You see, James Brown doesn’t need to fire up and rile up the crowd and get them heated tot he point of ecstasy. No, no, the audience walks in already feeling that way and you can tell just based on how all the women in the audience lose their minds when he starts singing Try Me. He hasn’t done anything except start singing and they they shriek and holler as if all their panties suddenly got soaked. Is it safe to say he was a bit like the Black Elvis Presley? Cool, sexy and had a funky hairstyle? I’d say it’s a safe assumption to make. He goes into his shows knowing the audience will love it from the start, so he doesn’t need to make that extra effort to pump them up (OK maybe a little for the sake of good entertainment).

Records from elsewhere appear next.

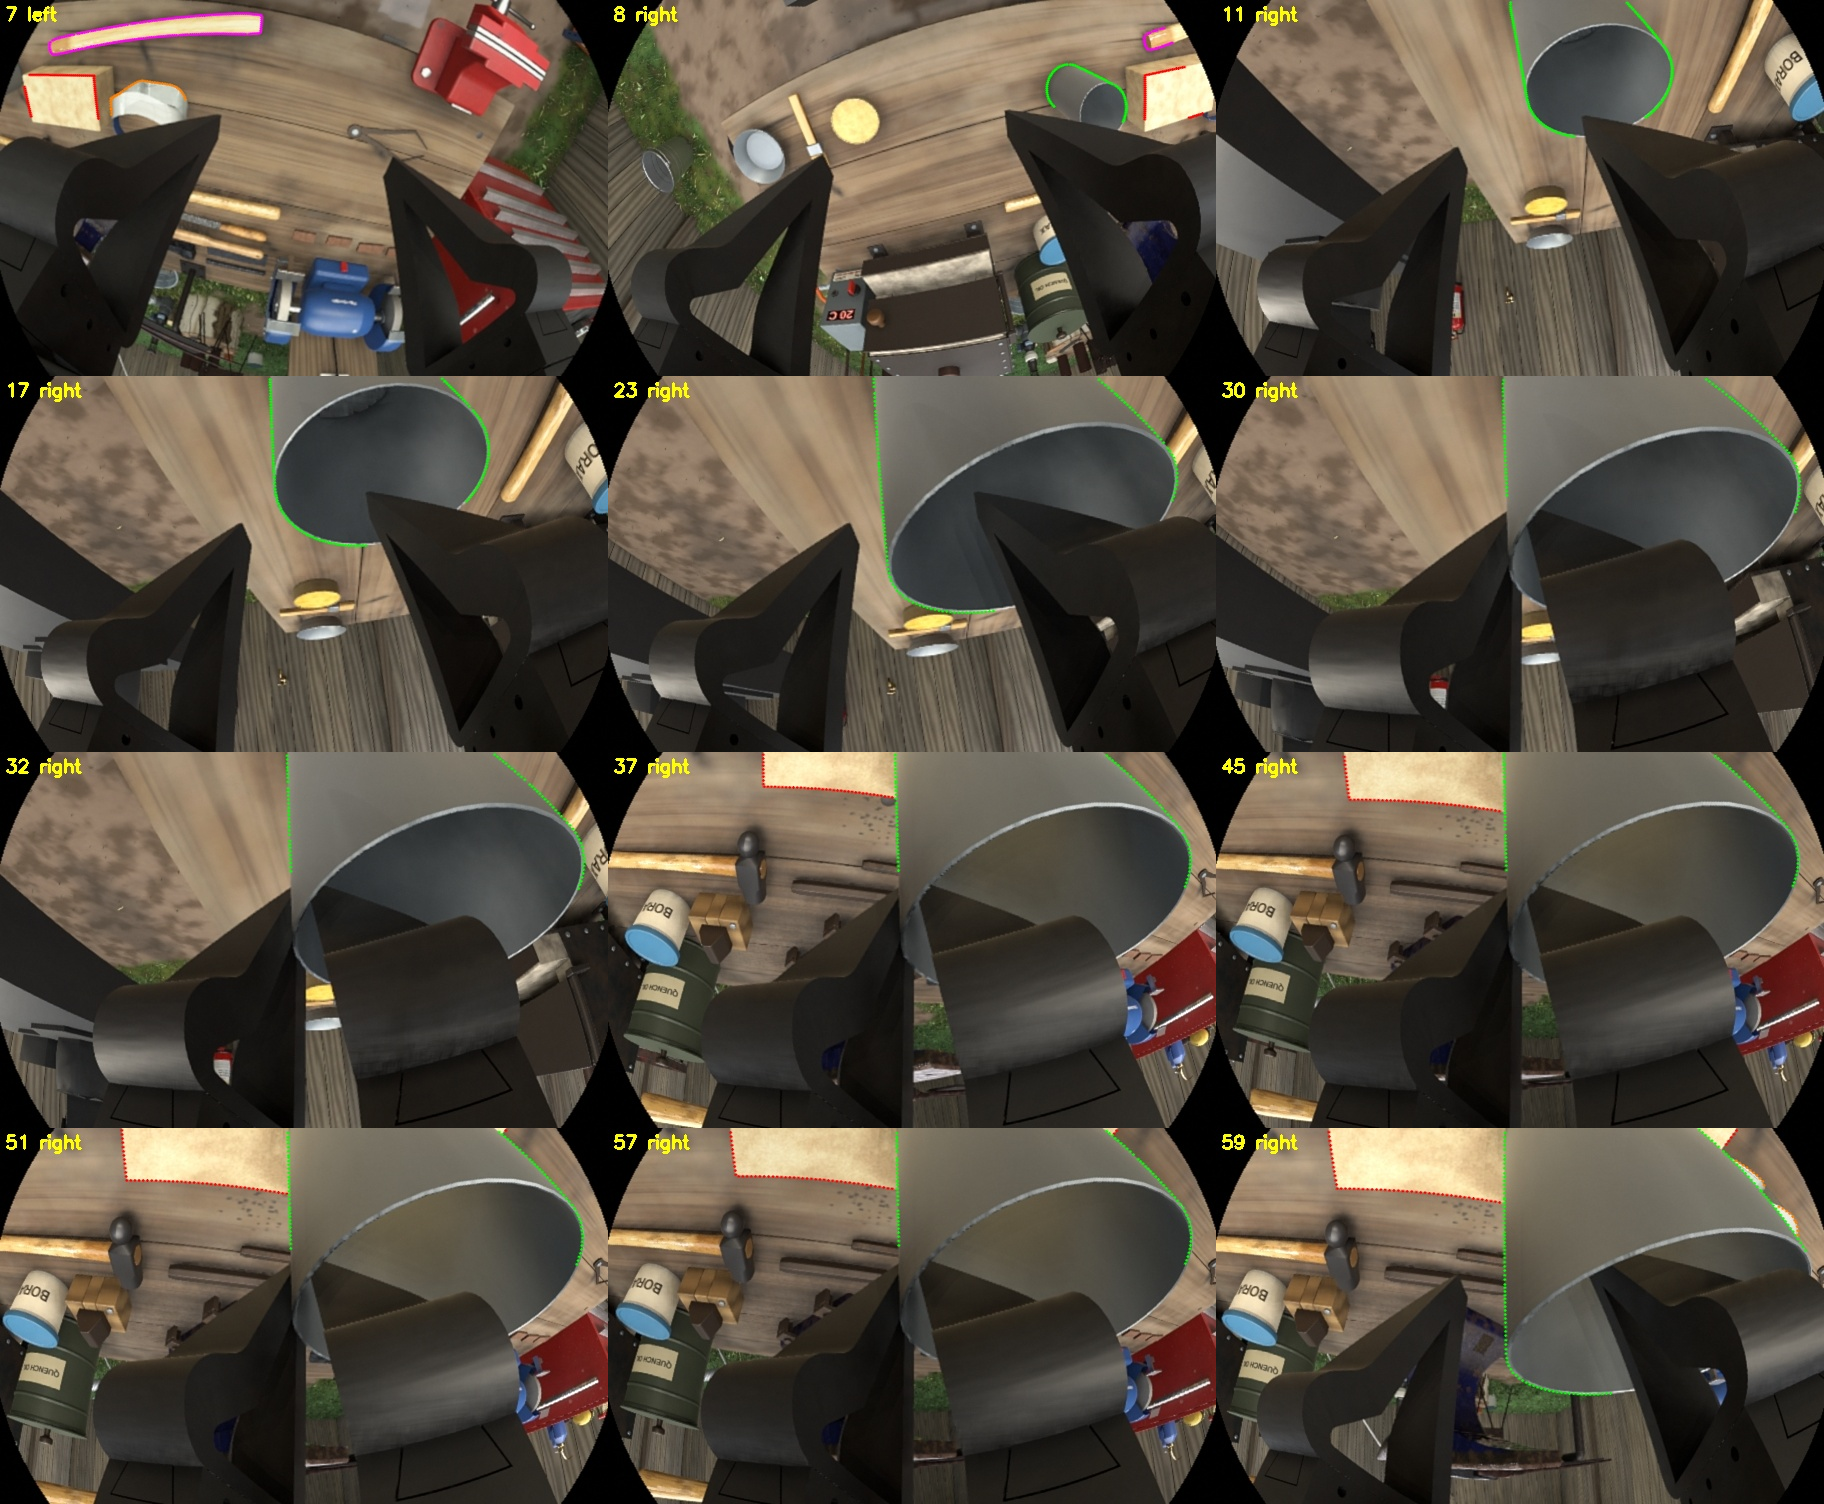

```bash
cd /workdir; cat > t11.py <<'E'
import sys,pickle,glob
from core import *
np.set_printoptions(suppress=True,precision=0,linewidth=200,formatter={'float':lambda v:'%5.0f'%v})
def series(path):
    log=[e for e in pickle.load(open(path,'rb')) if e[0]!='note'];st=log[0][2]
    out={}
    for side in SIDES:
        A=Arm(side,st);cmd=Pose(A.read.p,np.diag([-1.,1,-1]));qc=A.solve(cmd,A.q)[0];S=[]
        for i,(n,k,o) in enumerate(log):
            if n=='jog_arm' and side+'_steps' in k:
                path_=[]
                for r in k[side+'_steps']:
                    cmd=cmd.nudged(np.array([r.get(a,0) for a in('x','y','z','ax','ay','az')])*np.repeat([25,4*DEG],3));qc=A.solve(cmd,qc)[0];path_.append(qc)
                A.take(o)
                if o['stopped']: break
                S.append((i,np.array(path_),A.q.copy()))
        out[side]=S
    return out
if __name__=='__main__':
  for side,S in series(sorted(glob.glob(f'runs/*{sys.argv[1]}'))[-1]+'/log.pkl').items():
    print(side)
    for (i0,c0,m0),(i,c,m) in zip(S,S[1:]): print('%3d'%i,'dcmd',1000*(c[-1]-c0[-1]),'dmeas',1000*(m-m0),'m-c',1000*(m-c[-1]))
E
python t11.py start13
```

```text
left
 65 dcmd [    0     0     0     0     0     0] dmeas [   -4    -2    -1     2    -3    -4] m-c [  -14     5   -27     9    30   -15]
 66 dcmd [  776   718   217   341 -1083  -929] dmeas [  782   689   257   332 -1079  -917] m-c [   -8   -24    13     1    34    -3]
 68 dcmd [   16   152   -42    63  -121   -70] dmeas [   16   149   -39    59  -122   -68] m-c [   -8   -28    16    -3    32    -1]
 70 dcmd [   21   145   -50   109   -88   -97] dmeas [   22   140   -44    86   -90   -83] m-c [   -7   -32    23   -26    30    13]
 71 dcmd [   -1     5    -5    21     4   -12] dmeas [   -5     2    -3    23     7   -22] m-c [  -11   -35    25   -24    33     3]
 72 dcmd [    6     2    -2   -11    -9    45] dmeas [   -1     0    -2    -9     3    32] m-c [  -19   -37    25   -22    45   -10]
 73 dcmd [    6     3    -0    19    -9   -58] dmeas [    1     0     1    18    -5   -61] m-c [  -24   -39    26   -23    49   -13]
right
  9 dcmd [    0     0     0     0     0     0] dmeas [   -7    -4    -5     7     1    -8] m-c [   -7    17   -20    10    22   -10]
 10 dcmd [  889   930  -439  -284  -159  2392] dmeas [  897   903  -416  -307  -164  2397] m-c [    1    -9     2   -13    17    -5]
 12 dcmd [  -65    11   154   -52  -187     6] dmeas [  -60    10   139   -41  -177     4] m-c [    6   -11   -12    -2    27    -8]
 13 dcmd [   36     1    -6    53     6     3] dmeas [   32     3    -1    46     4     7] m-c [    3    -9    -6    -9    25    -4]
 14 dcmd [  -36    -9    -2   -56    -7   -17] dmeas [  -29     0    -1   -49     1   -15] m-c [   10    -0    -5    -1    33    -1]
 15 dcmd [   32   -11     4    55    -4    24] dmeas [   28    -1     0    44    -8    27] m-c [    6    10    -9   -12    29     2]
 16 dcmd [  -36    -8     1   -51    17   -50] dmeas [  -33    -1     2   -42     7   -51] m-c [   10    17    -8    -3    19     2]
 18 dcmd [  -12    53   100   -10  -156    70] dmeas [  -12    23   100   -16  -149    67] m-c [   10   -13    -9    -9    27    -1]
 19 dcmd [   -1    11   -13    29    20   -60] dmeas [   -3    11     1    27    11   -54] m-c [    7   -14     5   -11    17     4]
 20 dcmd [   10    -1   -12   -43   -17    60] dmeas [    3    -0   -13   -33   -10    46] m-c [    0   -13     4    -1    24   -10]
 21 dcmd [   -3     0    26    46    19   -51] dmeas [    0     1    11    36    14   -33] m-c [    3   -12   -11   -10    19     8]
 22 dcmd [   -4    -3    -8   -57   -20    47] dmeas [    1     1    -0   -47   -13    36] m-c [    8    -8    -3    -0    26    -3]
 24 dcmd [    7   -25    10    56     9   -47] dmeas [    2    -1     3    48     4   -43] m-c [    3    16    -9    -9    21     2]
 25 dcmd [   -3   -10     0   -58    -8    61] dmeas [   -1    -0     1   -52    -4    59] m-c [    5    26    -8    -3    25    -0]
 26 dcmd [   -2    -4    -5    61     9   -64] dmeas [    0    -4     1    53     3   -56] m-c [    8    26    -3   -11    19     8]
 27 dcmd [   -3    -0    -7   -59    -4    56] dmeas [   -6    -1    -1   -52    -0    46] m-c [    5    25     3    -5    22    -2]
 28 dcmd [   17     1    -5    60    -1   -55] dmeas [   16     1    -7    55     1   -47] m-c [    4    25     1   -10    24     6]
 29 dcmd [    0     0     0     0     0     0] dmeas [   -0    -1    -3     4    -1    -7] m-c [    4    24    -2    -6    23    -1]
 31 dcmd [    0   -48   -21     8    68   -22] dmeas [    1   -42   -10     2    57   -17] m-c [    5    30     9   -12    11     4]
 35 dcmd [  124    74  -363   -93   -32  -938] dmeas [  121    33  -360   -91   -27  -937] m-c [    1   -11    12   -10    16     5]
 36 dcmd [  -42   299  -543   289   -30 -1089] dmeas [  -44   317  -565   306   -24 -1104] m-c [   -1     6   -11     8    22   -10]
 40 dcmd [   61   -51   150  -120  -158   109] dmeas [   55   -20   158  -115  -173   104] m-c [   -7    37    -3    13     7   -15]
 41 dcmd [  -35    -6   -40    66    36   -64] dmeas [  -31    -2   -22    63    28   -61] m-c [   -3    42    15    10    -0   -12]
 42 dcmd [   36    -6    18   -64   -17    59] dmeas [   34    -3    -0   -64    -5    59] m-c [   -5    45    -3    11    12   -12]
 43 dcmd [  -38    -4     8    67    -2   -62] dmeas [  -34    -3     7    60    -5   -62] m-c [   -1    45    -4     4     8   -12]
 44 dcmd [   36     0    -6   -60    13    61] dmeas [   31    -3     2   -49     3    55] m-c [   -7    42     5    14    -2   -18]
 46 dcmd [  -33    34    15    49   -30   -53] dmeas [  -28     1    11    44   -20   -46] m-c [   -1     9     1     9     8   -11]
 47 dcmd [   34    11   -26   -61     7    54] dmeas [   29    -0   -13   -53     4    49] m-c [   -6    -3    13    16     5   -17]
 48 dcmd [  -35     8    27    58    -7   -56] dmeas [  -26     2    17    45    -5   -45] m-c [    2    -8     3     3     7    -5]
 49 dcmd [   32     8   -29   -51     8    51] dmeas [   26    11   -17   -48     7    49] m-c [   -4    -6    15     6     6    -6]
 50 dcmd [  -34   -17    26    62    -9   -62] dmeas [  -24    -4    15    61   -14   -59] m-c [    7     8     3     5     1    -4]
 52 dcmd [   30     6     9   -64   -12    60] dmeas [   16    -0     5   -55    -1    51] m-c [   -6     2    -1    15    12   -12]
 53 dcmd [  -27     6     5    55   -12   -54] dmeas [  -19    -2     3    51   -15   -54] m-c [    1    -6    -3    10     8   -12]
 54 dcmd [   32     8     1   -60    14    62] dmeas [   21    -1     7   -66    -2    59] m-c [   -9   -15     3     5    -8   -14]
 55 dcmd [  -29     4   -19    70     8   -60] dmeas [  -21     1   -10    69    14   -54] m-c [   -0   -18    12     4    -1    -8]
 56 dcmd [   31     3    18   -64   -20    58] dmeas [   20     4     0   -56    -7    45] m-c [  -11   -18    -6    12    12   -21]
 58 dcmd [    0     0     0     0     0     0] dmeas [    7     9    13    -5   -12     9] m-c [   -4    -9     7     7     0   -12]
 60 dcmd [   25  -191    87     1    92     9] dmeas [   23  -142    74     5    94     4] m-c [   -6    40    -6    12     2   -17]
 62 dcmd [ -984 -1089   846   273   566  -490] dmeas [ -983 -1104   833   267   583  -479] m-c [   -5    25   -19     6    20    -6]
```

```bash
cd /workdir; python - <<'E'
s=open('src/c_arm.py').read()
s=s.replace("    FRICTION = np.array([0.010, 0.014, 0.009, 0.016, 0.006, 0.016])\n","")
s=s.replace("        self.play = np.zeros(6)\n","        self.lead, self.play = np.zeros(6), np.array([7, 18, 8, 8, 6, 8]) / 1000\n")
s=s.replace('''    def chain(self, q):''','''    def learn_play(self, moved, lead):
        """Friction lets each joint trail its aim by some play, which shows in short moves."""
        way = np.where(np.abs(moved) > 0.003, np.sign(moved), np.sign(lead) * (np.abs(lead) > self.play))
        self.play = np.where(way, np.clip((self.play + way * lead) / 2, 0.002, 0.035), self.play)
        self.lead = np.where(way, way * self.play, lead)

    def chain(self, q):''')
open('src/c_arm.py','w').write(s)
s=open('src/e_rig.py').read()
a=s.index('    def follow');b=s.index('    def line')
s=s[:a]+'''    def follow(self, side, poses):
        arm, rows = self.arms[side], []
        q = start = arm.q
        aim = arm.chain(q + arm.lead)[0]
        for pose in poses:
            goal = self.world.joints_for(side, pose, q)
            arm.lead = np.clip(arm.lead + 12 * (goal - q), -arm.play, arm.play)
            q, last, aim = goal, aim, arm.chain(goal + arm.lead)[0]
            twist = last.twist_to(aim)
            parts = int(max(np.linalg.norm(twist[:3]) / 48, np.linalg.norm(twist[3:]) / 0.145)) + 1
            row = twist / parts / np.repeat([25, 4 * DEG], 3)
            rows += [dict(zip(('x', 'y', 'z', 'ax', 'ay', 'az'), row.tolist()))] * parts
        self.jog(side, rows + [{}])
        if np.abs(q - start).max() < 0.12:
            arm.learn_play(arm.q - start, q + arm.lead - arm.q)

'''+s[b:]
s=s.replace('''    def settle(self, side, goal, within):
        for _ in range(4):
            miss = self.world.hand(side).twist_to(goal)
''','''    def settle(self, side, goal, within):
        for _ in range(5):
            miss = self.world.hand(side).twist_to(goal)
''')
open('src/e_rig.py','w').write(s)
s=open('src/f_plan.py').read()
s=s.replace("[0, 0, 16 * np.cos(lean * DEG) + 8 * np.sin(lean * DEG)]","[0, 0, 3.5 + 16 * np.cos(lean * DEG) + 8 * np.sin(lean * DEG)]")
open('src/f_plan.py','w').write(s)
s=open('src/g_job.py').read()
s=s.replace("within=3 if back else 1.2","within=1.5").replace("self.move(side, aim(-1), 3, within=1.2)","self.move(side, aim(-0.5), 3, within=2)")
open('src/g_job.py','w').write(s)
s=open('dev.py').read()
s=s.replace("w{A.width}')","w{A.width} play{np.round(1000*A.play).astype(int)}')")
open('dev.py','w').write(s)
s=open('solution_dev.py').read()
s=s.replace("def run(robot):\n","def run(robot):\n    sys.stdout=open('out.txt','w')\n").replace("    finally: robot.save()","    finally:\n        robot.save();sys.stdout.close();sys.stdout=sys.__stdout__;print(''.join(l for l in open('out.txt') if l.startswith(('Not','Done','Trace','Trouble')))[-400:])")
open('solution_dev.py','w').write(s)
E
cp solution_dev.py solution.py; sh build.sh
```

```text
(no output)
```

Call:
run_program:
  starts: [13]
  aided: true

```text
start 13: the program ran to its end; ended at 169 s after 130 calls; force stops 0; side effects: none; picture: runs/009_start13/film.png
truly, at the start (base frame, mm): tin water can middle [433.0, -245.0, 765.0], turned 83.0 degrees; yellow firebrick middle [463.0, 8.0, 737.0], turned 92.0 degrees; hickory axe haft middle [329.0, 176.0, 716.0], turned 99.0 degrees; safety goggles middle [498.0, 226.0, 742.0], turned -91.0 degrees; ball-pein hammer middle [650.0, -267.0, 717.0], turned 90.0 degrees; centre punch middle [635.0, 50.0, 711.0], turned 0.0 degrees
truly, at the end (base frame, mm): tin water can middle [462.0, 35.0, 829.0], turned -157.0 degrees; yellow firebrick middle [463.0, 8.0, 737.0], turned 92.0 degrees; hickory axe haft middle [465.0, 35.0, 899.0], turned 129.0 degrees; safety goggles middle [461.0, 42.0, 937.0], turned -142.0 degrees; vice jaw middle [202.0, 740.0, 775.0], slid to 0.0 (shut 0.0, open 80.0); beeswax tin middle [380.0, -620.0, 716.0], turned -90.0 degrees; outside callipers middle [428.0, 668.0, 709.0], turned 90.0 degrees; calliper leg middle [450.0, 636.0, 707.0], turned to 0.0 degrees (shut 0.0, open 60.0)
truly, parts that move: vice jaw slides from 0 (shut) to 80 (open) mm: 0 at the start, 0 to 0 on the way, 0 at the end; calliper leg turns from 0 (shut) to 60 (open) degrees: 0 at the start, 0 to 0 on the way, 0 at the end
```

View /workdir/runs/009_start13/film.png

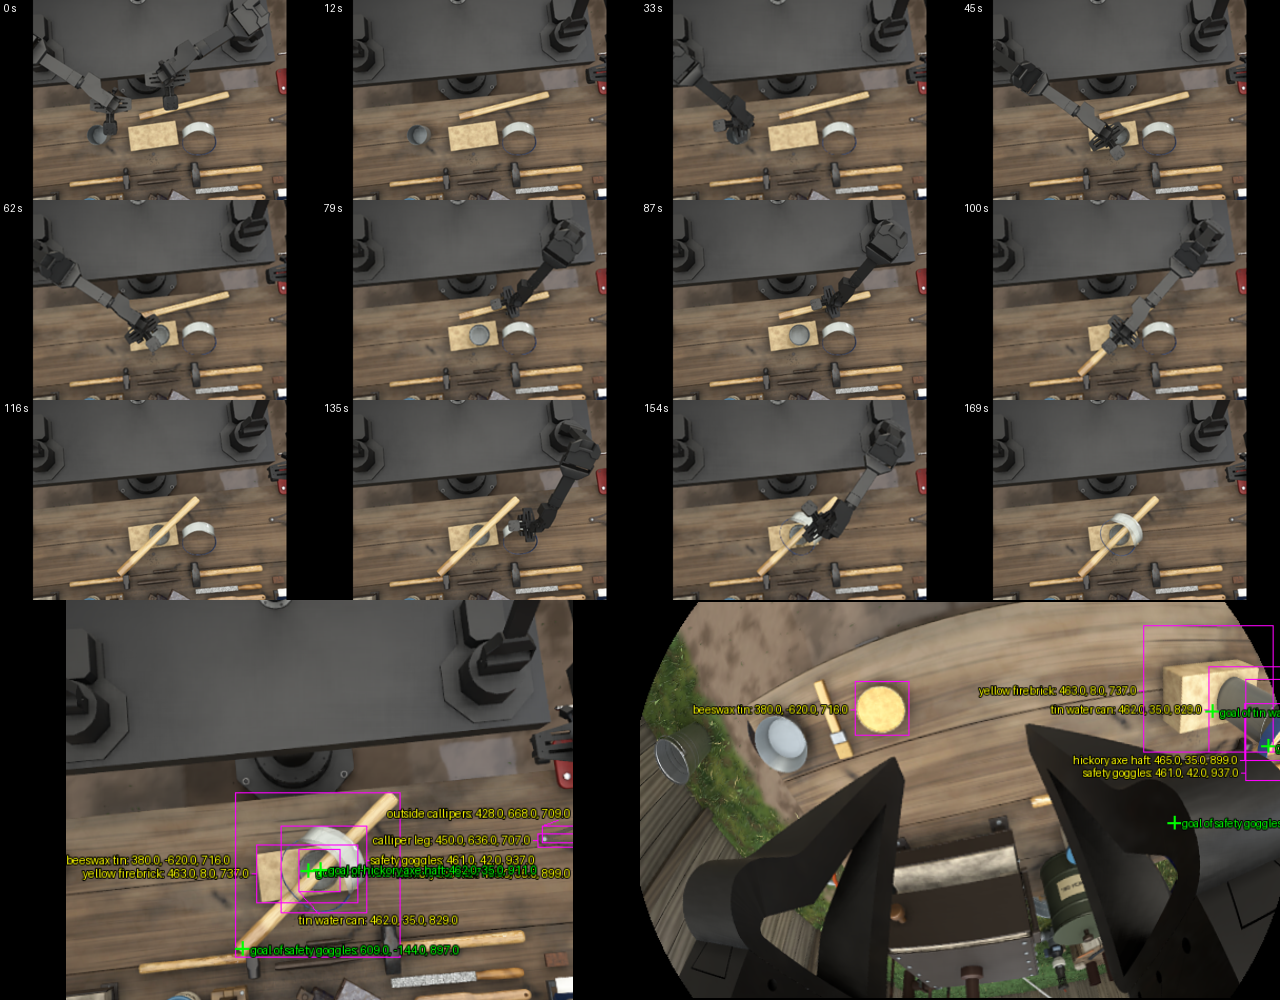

And that’s really what this album is, enjoyable. It doesn’t do anything out of ordinary or more, it’s exactly what it needed to be for a James Brown live album. You go in expecting James Brown to do his James Brown thing and he delivers. Even the label felt that way, feeling it wouldn’t be a good idea to release a live album of old material that people already know and have heard a bunch of times. It seem that’s exactly what they needed to do because the album sold like crazy. It was selling faster than they could print it. The live album of old material is exactly what the people wanted, the songs they knew and loved that they could enjoy together, compiled on one album.
That’s really the reason why this album is on the list. The album itself is pretty straight-forward and is enjoyable as a whole. If you’re not really a James Brown fan, you can put this on and enjoy it, but it won’t really do much to persuade you into becoming a fan (it didn’t for me at least). But what it did was prove the star-power James Brown had. He wasn’t just a soul singer, he was a powerhouse of soul singing and record selling. He was able to get the crowd going on star-power alone and when the label doubted him he proved the people were there to back him up. He was loved no doubt about it and he knew that and had confidence in his fans that they would be there to prove the label wrong. It was so big that disc jockeys were actually playing the album in full on their stations, which is one hell of an achievement in terms of albums. Heck, it was so big that he would go on to record other Live at the Apollo albums just because of the success of this one.
I’m actually liking the discovery of albums that are on this list due to their historical importance. It’s fun actually researching about the time they came out to understand their context and why they were such a big deal, especially those that don’t really hold up today. It’s satisfying my curiosity and my semi-love of history and I honestly find it really fascinating and interesting. If I leave with one thing form doing this challenge it’ll be all the music history I am learning. Expanding the mind of musical knowledge that I can drop on unsuspecting victims (in a nice and completely non-pretentious way that looks like I’m trying to prove something). And even if no one wants to listen, I’m happy having the knowledge for myself for my own personal satisfaction.
Didn’t expect myself to get to that, but that’s the joy of writing… you never know where it will take you. Especially if you’re a writer like me who starts with an idea of what he’s going to say and kind of goes with the flow, never knowing where I will end once I’ve started. It’s quite exciting, to be honest.